Che cosa succede quando un territorio cerca di imitare un modello proprio nel momento in cui quel modello sta andando in crisi, per giunta nel luogo dove è nato?
Milano, negli ultimi dieci anni, ha costruito la cosmetica del suo successo guardando a città come New York. L’Expo 2015 è stato l’innesco che ha trasformato la città da capitale produttiva a hub globale della creatività, delle imprese e del terziario avanzato. Ma insieme all’immagine internazionale è cresciuto anche il prezzo concreto dell’abitare.
Dopo l’Expo, i valori immobiliari e gli affitti hanno iniziato una crescita costante. Oggi Milano ha il costo al metro quadro più alto d’Italia (5.545 €/m², il 118% sopra la media regionale) e affitti che superano i 23,5 €/m².

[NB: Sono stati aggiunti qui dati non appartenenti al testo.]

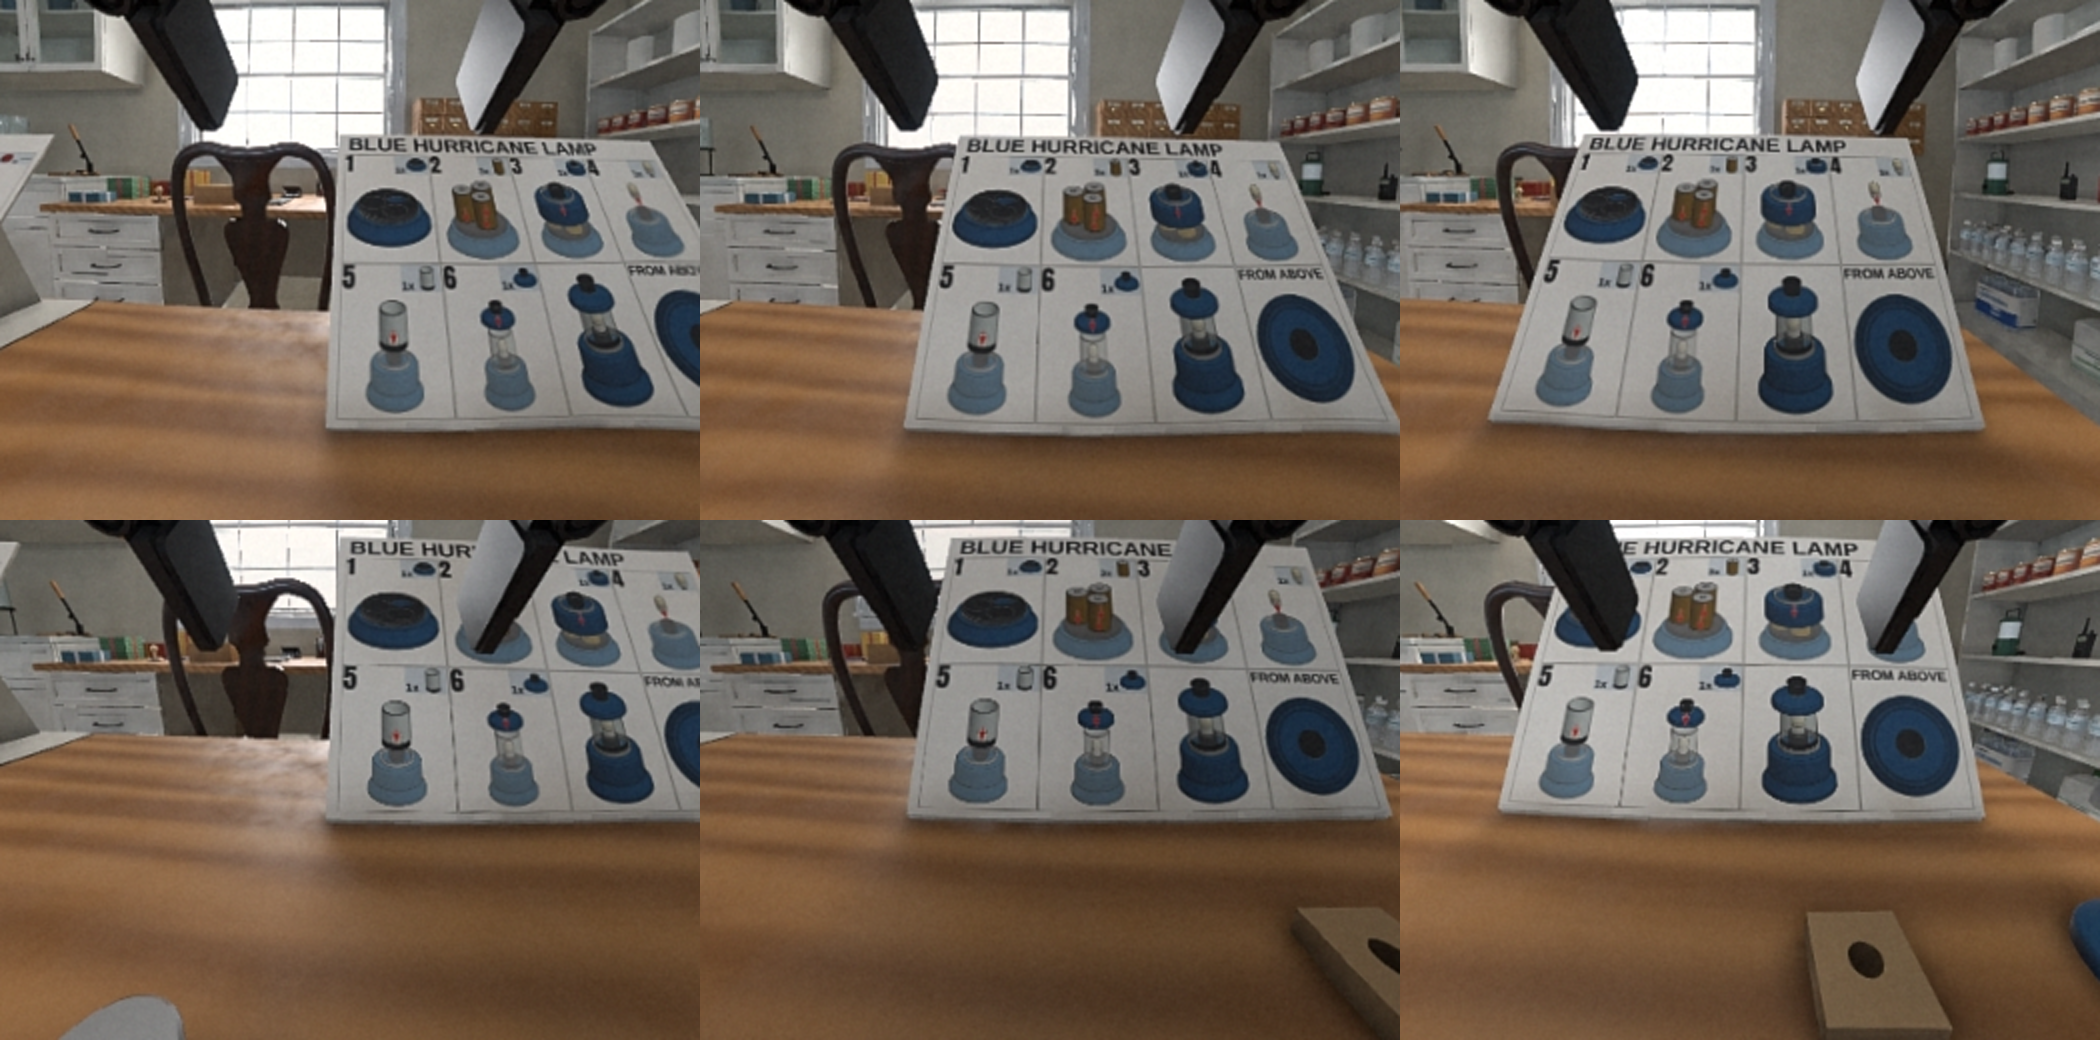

Tutto questo è avvenuto in un lasso di tempo molto più ristretto, perché se New York ci ha messo trent’anni a diventare una città dove non si riesce più a vivere, Milano lo sta facendo in otto. Dove New York oggi sta cercando una via d’uscita, Milano sta ancora pedalando nella direzione opposta, convinta che la crescita coincida con la vitalità. La differenza sta nel modello di sviluppo: se a New York è bloccato e controllato dalla classe politico-finanziaria, interessata a mantenere limitata l’offerta immobiliare, il capoluogo lombardo ha puntato sulla rigenerazione urbana per trasformarsi in un paradiso a prezzo di costo per ricconi e immobiliaristi.
È proprio in questo passaggio che si inseriscono le inchieste giornalistiche degli ultimi anni e le indagini della magistratura: ciò che a Milano viene chiamato “rigenerazione”, talvolta, è stato mosso non dalla necessità di creare una città più vivibile, ma dalla possibilità di estrarre valore dalla città stessa. Il lavoro di Gianni Barbacetto, raccolto nel libro Contro Milano (Paper First, 2025) ha mostrato il lato opaco del “modello Milano”. La rete di relazioni tra grandi operazioni immobiliari, amministrazione pubblica e investitori ha prodotto un’urbanistica che spesso sembra rispondere più alla logica della rendita che a quella dell’interesse pubblico. La città è stata trattata come un mezzo per generare valore finanziario, più che come infrastruttura di vita condivisa.
Intervistato da SenzaFiltro durante il festival di Nobìlita, lo stesso Barbacetto ha delineato il meccanismo speculativo meneghino: «Secondo la narrativa ufficiale, Expo ha avviato un processo di ascesa inarrestabile per Milano. È solo storytelling. I numeri invece sono molto semplici: è costato 2 miliardi di soldi pubblici e ha incassato 700 milioni. È stato il lancio della londrizzazione di Milano, e anche se dal punto di vista della ricchezza portata alla città non è stato un granché, l’ha portata nel novero degli insediamenti più sexy del gotha urbano. Chi se n’è andato non ce la faceva più, e di fatto è stato espulso dal tessuto cittadino. Sala è riuscito a realizzare il sogno di Letizia Moratti, cioè di realizzare la città premium: nella classifica dei capitali immobiliari arrivati nelle città europee, Milano è prima. Questo si ottiene facendo pagare meno (a Milano ci sono gli oneri di urbanizzazione più bassi d’Europa) e considerando “restauro” la costruzione di un grattacielo, cosa che permette di tagliare ulteriormente i costi. A Monaco di Baviera, seconda città in classifica, gli operatori che investono le lasciano il 30% del loro profitto; a Milano lasciano l’8%».